Funds to fence wild dogs
The State Government has announced a $20 million plan to control wild dogs and rebuild WA’s decimated livestock numbers.
The initiative, unveiled on the weekend at a dog-proof fence trial in Kalgoorlie by Agriculture Minister Mark Lewis and Regional Development Minister Terry Redman, will fund upgrades and extensions to the State Barrier Fence in the southern agricultural area.
It will also include $1.5 million in competitive grants, which can be accessed by groups of landholders.
The announcement comes as the State tackles a growing threat to livestock from wild dogs, with annual returns from 2007 to 2014 showing an increase in stock losses from $2.4 million to more than $6 million across the pastoral region.
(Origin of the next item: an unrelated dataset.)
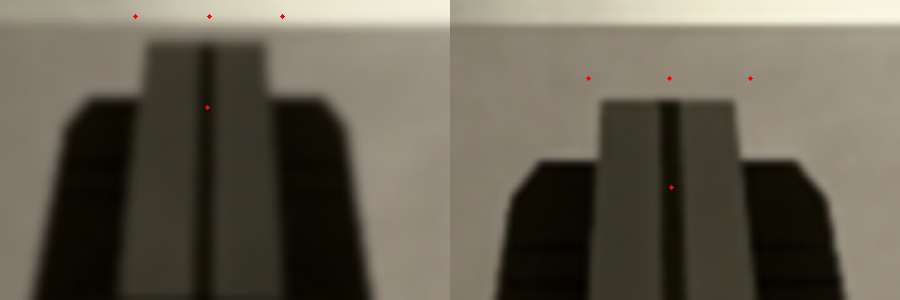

Populations of wild dogs have grown throughout pastoral and agricultural areas, despite existing control measures.
Mr Lewis said the advance of the pests had greatly reduced WA’s once thriving sheep population of more than 36 million head.
“There is now less than 14 million sheep, and goat populations are estimated to be all but wiped out by the dogs,” he said.
“There is huge demand for WA sheep and let’s also mention the growing demand for goats that have been decimated by the dogs.
“The construction of reliable fences in the pastoral areas could allow the number of sheep to rebuild from almost nothing to more than two million.
“In the agricultural areas many farmers have got out of livestock for broadacre cropping, but with control of the dogs many may return to producing livestock again.”
Mr Lewis said the Wild Dog Action Plan recognised the importance of bringing industry together.
“A key step of the plan is to provide industry-based leadership to implement the plan. This includes boosting support for existing biosecurity groups that have formed to control wild dogs and other pests. There is also ongoing funding for professional doggers,” he said.
Mr Redman said the funding would provide an estimated return on investment to the industry of between $130 million and $190 million.
“The co-ordinated effort between industry and government has allowed us to move ahead with the dog mitigation strategy we’ve announced,” he said.